Ryan Packer - January 24, 2020

There may not have been a better illustration of the degree to which transportation planning for the new Seattle Center arena is weighted toward accommodating personal cars than the fact that the Mercer Upgarden—the only P-Patch garden in the neighborhood, located on top of Seattle Center’s Mercer garage- was to be kicked out to add in a few more parking spaces that arena users would need.

Queen Anne & Magnolia News was the first to report last October that the Upgarden was to be removed from the rooftop level of the City-owned parking structure by the time the new arena’s doors opened to the public. It’s been in place since 2011 and has provided space for 86 garden plots above the din and fumes of Mercer Street below.

The Mercer garage occupies two entire blocks north of the Seattle Center, with a catwalk over Mercer Street. (Google Maps)
The Mercer garage occupies two entire blocks north of the Seattle Center, with a catwalk over Mercer Street. (Google Maps)

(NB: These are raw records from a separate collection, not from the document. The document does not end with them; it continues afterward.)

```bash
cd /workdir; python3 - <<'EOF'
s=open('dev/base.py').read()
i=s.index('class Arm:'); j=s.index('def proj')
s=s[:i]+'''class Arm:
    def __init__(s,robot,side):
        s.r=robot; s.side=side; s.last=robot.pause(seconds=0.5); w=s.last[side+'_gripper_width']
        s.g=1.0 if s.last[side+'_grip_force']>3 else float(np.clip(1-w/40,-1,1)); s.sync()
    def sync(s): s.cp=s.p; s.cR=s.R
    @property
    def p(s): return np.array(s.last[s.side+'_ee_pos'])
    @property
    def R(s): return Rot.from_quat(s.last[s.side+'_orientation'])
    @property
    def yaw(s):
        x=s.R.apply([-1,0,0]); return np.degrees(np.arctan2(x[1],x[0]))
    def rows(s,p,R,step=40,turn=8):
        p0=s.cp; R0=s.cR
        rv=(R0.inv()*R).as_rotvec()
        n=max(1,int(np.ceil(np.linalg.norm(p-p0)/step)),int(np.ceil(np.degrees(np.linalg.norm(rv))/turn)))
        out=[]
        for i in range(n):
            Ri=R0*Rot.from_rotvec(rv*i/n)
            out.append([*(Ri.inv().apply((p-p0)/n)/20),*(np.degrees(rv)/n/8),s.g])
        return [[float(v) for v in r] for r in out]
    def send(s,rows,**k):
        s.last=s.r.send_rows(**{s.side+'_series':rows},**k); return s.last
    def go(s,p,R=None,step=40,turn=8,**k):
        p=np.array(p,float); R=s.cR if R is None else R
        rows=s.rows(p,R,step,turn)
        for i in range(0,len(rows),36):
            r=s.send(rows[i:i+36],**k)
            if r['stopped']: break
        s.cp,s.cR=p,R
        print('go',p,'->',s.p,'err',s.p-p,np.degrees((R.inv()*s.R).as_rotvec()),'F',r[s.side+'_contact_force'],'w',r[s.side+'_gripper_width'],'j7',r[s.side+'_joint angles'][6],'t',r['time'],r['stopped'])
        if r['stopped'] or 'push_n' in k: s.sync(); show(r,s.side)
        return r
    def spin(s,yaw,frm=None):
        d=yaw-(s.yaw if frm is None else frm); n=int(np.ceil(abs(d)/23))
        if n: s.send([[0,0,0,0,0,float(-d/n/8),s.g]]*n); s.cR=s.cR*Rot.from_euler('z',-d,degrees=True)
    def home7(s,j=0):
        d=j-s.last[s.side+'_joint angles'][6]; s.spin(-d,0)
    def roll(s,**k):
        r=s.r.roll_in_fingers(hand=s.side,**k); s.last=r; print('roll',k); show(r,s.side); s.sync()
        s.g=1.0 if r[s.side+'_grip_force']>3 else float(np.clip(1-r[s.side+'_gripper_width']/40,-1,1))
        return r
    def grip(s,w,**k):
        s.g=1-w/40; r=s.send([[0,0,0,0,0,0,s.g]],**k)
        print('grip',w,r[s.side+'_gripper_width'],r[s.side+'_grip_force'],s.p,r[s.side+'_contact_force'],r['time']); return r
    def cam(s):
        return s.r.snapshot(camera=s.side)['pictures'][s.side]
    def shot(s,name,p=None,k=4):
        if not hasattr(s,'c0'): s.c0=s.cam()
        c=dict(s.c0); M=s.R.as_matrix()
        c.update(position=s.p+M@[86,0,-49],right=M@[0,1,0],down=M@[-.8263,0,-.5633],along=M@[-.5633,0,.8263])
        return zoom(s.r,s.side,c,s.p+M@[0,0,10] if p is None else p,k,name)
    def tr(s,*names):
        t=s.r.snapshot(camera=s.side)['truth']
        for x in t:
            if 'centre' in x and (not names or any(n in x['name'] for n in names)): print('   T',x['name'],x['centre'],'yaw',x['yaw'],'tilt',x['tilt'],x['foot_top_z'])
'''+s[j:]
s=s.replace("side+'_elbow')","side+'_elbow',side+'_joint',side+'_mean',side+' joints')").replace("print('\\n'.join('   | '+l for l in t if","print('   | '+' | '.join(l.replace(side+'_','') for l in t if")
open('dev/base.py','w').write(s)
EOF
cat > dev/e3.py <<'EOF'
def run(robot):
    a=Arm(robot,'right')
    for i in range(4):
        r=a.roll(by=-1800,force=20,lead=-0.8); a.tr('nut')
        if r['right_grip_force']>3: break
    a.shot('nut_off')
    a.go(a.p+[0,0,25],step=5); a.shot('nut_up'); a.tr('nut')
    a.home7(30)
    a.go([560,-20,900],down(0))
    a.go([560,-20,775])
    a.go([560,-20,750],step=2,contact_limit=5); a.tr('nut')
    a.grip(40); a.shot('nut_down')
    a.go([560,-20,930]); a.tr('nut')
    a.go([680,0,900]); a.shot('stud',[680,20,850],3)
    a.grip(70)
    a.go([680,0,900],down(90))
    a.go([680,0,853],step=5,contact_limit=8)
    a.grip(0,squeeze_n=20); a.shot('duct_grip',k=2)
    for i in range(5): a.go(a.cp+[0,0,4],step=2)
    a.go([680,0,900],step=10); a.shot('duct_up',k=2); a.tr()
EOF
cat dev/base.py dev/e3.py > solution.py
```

But at the end of 2019, newly elected Councilmember Andrew Lewis announced at his ceremonial swearing-in, held on the roof of the garage, that the City had reached a deal with Oak View Group, the developer of the new arena, that would keep the Upgarden in place. With the announcement, Mayor Jenny Durkan stated that under the arrangement that the garden would stay in place “until light rail is designed and planned for Seattle Center.” This harks back to the agreement the City had already made with Oak View Group regarding the entire Mercer garage, an aspect of the deal to see Key Arena renovated that mostly went unnoticed at the time of its signing in 2018.

The lease agreement that the City of Seattle has entered into with Oak View Group specifically stipulates that the “landlord covenants and agrees that it shall not voluntarily demolish or demolish and rebuild the Mercer Street parking garage at any time prior to the earlier of” the following three scenarios.

  1. The date of January 1, 2035
  2. “the date that extension of light rail to a station within an approximately 1/2 mile walkshed of the Arena has been completed and is operational to the public”, or
  3. If the parties involved all agree to a new agreement.

In other words, if the Mercer garage goes offline before light rail opens (if that’s anytime before the first day of 2035), then the City would be in violation of its lease agreement. That same agreement also states that if any replacement for the Mercer garage contains less than 800 parking spaces, then the terms of the lease should also be renegotiated.